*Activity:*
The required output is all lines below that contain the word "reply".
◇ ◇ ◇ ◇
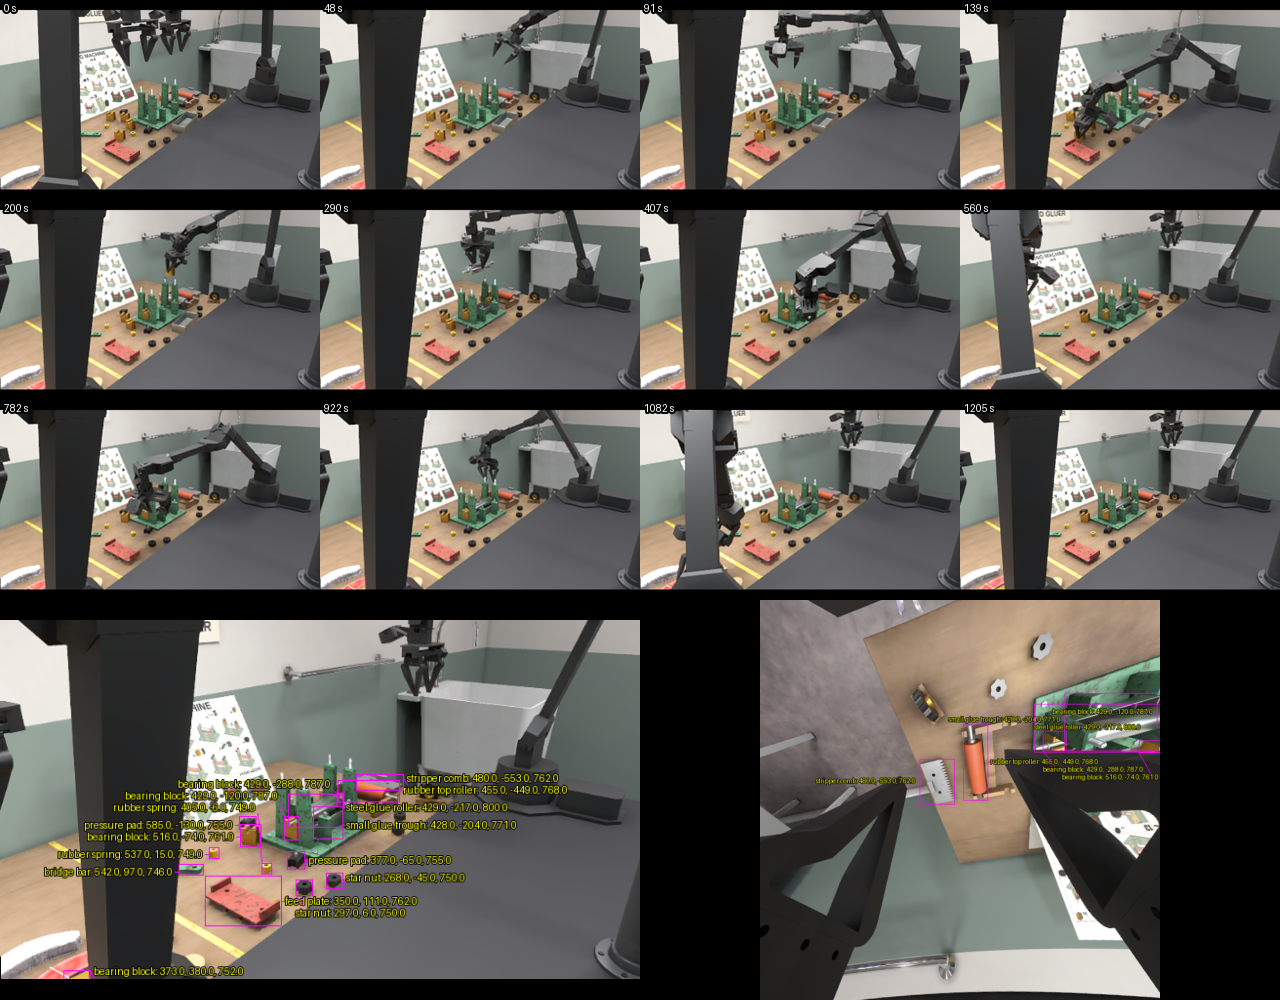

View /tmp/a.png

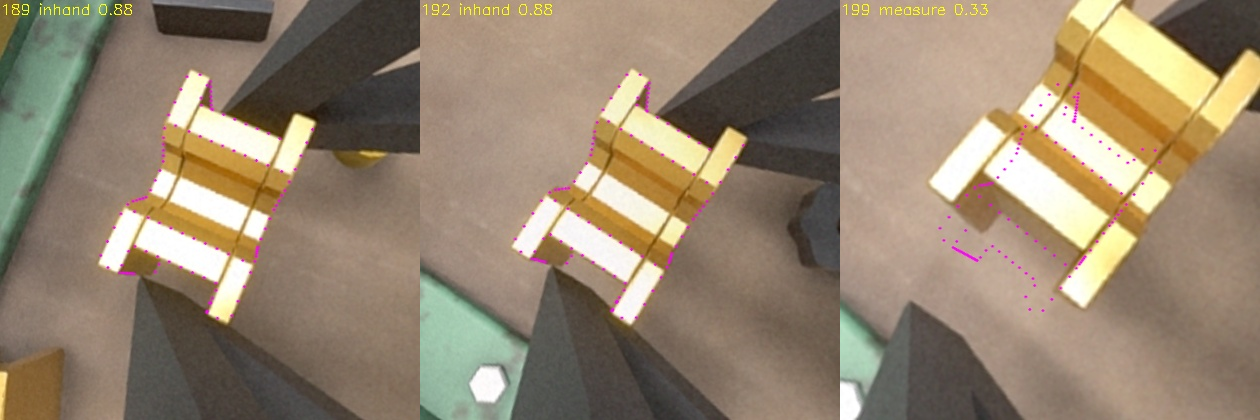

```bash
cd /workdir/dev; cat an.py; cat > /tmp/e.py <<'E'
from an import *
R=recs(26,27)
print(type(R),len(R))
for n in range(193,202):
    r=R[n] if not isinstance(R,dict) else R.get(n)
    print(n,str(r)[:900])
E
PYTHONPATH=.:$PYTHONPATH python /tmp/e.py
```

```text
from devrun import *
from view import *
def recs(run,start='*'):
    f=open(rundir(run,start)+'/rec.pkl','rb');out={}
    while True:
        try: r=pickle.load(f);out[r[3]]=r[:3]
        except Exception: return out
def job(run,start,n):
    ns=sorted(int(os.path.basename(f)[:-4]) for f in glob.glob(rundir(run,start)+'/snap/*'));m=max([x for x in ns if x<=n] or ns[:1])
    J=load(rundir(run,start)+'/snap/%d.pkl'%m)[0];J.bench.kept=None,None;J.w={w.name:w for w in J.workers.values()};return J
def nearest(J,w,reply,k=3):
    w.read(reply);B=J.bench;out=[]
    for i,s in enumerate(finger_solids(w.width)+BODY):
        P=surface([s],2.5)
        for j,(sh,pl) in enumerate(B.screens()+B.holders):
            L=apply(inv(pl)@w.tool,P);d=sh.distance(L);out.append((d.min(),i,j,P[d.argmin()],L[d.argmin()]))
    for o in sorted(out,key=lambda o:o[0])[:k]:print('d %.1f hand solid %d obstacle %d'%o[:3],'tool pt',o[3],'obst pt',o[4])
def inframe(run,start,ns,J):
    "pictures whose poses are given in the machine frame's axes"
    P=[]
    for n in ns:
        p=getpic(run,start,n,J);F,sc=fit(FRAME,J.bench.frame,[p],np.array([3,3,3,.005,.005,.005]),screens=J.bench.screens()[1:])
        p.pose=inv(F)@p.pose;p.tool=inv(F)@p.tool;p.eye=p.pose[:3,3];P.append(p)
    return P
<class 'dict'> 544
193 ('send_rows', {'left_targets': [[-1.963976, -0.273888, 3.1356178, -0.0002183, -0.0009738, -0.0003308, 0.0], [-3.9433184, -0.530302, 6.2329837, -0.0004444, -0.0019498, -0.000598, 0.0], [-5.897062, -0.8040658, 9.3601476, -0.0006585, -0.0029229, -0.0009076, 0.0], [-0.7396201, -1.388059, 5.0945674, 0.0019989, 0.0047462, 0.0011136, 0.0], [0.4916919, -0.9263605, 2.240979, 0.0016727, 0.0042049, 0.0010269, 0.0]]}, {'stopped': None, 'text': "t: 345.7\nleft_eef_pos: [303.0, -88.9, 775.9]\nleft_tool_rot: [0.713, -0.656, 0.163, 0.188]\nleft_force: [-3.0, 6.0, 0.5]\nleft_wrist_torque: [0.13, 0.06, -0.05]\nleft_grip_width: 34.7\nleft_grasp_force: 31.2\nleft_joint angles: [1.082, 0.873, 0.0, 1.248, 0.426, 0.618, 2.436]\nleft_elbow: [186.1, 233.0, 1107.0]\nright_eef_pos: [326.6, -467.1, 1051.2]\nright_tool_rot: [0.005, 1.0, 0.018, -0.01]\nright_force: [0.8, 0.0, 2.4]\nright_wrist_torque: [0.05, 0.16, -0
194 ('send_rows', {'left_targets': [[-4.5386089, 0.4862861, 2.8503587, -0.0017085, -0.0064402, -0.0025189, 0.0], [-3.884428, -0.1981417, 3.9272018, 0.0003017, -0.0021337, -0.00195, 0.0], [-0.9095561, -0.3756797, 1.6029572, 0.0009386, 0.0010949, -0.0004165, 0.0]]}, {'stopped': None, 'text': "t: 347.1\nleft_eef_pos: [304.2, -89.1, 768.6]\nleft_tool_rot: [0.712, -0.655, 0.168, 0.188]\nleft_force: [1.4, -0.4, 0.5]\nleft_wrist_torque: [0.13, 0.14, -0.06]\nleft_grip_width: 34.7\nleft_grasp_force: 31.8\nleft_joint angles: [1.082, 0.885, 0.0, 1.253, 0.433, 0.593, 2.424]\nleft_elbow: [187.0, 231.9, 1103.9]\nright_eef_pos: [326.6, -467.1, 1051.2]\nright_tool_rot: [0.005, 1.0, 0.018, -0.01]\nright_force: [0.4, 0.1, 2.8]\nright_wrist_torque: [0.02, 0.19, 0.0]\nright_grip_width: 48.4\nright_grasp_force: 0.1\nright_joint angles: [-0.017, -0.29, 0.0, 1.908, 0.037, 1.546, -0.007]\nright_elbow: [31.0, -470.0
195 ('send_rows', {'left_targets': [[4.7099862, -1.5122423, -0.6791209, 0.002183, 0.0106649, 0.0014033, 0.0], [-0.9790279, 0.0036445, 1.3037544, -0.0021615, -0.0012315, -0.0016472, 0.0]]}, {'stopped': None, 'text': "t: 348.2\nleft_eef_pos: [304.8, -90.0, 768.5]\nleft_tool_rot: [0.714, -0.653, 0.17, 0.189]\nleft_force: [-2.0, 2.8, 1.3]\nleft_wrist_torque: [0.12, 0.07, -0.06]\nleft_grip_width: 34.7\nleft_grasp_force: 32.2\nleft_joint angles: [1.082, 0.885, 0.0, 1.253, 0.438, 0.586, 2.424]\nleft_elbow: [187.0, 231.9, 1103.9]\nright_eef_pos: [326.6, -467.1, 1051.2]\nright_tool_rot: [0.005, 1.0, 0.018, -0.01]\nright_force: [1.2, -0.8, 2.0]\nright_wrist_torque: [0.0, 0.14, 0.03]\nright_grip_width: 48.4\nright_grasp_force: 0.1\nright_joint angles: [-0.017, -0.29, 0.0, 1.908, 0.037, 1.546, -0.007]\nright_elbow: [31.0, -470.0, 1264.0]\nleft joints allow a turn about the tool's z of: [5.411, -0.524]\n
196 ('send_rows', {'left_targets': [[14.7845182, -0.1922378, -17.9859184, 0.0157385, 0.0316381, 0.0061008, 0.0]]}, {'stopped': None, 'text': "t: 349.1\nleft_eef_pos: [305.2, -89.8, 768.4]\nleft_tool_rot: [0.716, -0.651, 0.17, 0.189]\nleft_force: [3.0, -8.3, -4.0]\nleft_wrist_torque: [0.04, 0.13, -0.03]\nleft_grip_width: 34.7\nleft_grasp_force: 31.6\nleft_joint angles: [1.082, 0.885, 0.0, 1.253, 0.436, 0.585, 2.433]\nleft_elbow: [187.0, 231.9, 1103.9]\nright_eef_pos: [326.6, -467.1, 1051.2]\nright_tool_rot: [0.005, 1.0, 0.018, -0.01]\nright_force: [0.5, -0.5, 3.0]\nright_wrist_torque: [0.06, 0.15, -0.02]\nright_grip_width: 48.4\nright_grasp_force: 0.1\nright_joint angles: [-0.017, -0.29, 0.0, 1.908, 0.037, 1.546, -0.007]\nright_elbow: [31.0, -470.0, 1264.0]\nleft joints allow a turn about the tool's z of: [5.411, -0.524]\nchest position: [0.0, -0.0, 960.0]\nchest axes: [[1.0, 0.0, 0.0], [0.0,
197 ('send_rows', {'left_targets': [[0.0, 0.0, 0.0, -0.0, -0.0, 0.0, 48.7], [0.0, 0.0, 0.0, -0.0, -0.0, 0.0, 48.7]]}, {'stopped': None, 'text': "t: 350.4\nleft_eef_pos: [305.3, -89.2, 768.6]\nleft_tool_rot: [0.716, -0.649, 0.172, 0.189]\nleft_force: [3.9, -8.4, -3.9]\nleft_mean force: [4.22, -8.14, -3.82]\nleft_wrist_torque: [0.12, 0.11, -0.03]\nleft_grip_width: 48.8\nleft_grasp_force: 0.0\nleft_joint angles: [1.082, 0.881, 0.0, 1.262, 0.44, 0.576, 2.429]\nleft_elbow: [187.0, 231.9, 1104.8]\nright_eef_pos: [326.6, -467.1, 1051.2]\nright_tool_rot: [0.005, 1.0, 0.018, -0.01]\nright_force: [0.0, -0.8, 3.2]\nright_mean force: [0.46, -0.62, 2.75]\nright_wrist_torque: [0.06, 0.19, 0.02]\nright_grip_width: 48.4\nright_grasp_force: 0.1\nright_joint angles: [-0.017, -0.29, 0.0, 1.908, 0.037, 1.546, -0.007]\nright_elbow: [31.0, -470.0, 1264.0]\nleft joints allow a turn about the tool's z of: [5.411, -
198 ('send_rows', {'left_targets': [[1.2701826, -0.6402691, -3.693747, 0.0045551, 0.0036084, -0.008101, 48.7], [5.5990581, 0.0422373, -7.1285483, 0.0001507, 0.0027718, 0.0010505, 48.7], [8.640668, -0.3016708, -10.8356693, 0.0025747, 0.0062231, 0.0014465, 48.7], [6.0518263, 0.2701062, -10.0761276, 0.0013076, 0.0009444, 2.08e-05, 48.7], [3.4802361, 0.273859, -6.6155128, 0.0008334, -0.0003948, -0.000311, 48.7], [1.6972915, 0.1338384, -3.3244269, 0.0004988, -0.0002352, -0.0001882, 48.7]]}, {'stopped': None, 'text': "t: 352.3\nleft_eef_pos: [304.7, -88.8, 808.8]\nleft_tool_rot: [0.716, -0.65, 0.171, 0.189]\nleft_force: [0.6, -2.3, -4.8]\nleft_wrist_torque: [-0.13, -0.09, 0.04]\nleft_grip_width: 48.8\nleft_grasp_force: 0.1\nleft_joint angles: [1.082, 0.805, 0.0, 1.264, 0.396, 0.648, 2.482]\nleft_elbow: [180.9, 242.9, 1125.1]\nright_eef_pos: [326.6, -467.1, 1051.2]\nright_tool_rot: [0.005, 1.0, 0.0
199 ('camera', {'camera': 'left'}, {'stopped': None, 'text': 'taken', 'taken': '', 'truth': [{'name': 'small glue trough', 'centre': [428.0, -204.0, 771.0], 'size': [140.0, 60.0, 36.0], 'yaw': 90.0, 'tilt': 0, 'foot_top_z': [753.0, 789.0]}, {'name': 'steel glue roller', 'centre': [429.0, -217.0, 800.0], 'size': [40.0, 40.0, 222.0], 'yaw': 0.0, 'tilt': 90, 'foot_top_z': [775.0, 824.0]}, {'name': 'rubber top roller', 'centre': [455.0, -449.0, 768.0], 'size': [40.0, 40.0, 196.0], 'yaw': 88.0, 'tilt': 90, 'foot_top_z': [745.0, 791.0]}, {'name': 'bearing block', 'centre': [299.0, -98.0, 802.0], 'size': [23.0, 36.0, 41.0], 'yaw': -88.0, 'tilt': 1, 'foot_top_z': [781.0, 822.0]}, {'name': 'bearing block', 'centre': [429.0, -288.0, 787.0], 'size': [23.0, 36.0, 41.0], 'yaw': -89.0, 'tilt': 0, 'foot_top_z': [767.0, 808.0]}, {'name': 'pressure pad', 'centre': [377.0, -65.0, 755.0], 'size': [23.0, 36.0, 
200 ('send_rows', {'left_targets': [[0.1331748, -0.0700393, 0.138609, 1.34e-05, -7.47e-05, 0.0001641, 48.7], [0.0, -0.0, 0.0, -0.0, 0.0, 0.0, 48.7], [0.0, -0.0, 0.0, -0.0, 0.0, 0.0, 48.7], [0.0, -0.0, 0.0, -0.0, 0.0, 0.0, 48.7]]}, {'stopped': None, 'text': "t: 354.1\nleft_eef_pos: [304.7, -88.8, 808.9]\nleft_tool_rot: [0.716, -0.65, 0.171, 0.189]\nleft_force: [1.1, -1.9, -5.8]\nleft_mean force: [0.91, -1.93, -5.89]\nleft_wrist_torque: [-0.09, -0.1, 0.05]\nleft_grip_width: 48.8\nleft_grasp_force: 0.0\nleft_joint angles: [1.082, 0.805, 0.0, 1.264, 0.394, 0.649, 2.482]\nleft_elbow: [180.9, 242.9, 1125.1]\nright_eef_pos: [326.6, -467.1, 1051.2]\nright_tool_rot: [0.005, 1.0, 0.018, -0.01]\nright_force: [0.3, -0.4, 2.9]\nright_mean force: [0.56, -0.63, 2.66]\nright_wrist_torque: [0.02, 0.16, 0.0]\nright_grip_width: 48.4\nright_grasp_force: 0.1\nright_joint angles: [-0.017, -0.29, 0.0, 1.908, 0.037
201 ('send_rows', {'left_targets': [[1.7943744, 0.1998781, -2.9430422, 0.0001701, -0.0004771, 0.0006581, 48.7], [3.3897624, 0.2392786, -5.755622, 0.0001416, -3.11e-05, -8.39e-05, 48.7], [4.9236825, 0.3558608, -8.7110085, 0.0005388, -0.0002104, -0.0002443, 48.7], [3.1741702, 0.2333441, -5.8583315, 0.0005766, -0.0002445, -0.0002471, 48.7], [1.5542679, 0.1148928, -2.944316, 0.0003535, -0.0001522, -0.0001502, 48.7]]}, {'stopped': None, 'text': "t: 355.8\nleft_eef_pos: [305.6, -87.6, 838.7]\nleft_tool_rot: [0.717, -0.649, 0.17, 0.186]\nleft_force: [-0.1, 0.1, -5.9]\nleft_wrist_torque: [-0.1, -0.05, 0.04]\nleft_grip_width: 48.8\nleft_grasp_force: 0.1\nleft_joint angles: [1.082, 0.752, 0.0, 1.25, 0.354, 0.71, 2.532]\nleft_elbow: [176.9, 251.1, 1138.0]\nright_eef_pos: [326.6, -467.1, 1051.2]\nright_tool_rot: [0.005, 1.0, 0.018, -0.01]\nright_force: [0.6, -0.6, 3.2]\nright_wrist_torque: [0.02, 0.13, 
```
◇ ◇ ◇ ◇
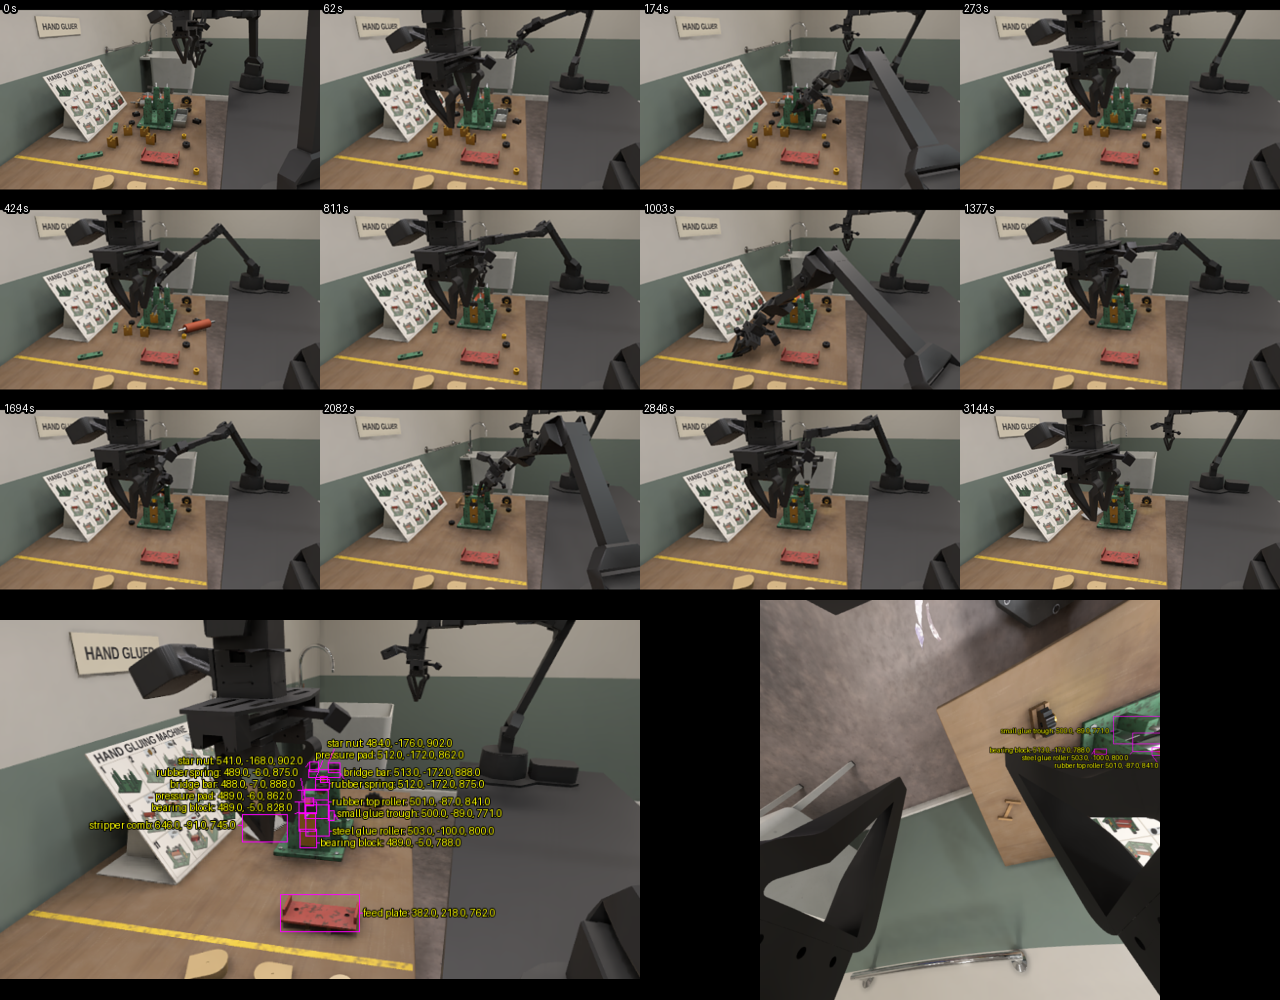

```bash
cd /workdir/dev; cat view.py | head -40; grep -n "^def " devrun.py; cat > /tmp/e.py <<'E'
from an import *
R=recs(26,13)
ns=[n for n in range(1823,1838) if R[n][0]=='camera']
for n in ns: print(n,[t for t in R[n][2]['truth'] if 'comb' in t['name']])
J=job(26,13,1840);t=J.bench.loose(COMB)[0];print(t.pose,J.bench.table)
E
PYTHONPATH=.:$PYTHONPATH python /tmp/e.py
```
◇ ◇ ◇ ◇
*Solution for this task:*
def nearest(J,w,reply,k=3):
    w.read(reply);B=J.bench;out=[]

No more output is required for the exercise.